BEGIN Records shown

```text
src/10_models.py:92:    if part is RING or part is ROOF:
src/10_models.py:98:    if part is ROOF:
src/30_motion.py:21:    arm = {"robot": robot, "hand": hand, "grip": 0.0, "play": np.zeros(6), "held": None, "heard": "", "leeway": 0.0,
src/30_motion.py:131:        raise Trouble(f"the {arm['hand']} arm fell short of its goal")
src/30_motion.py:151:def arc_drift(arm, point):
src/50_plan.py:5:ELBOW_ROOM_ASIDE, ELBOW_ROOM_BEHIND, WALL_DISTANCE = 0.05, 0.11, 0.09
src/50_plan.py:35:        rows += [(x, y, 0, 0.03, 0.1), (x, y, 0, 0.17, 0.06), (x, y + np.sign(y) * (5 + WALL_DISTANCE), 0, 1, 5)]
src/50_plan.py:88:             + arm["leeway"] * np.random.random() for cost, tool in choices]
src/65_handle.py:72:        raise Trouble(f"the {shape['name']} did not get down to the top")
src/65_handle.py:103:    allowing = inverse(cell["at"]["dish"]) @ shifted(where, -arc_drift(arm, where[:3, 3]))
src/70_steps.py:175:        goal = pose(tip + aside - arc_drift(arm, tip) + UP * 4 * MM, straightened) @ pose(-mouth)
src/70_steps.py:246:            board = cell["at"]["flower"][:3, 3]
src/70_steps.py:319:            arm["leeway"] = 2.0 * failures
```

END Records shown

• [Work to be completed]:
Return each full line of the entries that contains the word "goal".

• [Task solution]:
src/30_motion.py:131:        raise Trouble(f"the {arm['hand']} arm fell short of its goal")
src/70_steps.py:175:        goal = pose(tip + aside - arc_drift(arm, tip) + UP * 4 * MM, straightened) @ pose(-mouth)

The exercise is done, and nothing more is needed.